Photo Courtesy of Lesley Kinzel

Seven years ago, I found myself at the base of a mountain in New Hampshire. A group of us were going on a moderate hike ― me, my then-spouse, my father, and some family friends. The hike would end at the top of the mountain, where we would be rewarded with a gorgeous view and a picnic lunch. It was a hike that said family friends had done many times. Aside from myself and my ex, everyone here was over 60.

We walked through lush woods along a gently sloping trail that grew steeper. Did I mention that I have asthma? I do, and while this was part of the reason for my anxiety about this hike, it wasn’t the core of it.

Although I exercised regularly, I just wasn’t “good” at inclines. I got winded quickly. Oddly, I didn’t blame the asthma for this. I blamed myself. I blamed my fat body.

I’d spent weeks before this particular trip amending my usual gym routine to include ever-increasing inclines on the treadmill, trying to build my stamina for the climb. It didn’t matter. Twenty minutes into the hike, I was badly wheezing.

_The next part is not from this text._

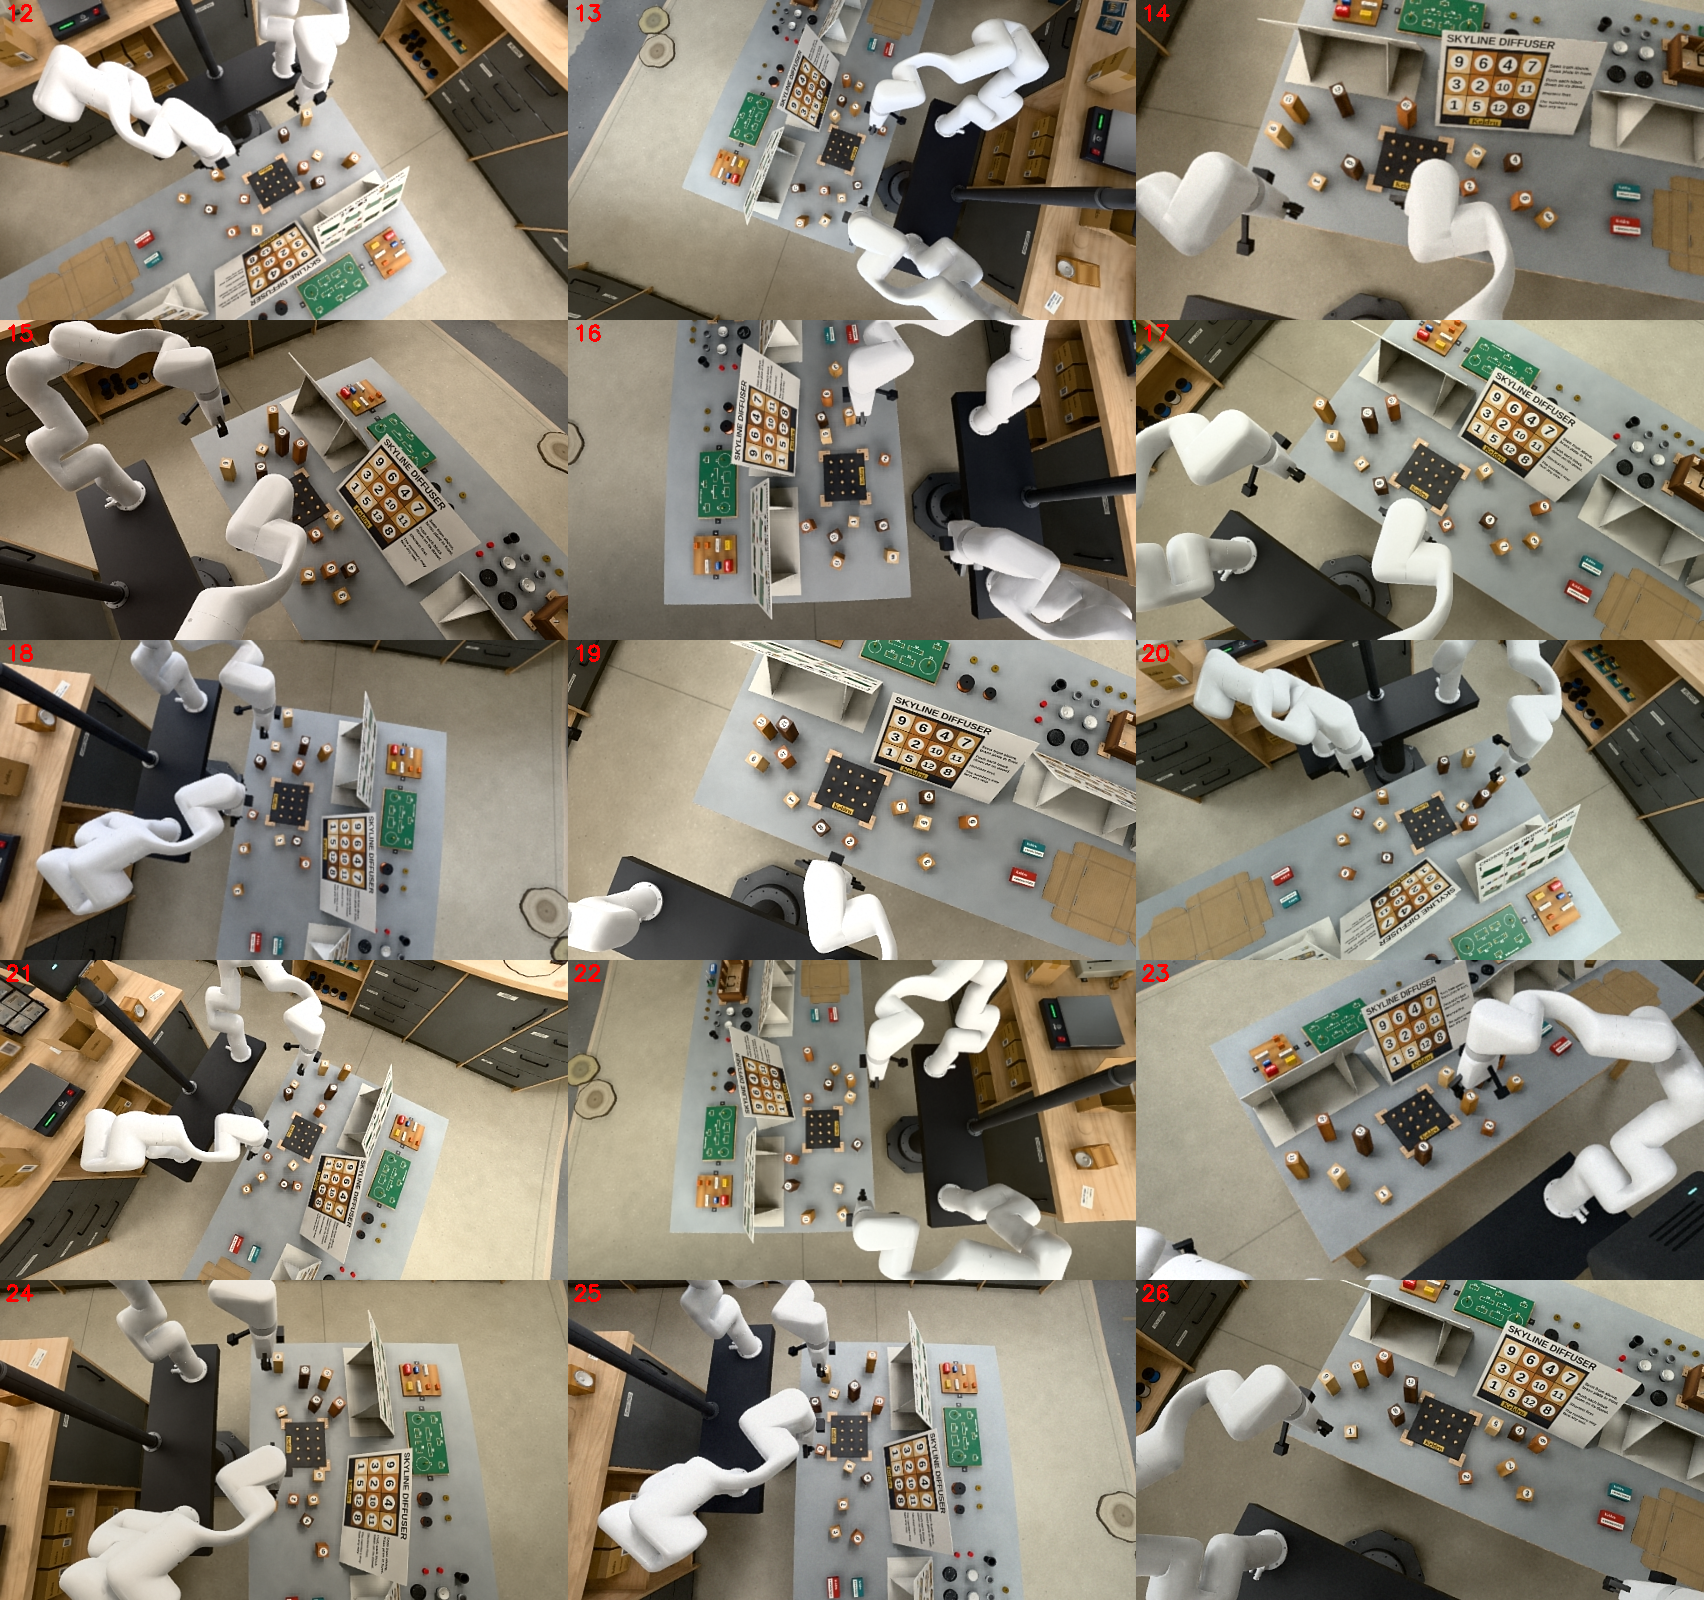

I lagged behind the group. Eventually, one of the family friends fell back and paused with me. He put a hand on my shoulder, looked me in the eyes, and quietly asked how I was doing. I didn’t answer. His kindness and subtlety almost made me sob, as if everyone in the group and, for that matter, every person passing us on the heavily trafficked trail, wasn’t aware that I just couldn’t do this.

As we turned back, I used my rescue inhaler, as I was doing five or six times a day. It was my only asthma medication at the time. I was relieved, but also miserable, because I had failed to do something that people decades older than me seemed to do without a problem.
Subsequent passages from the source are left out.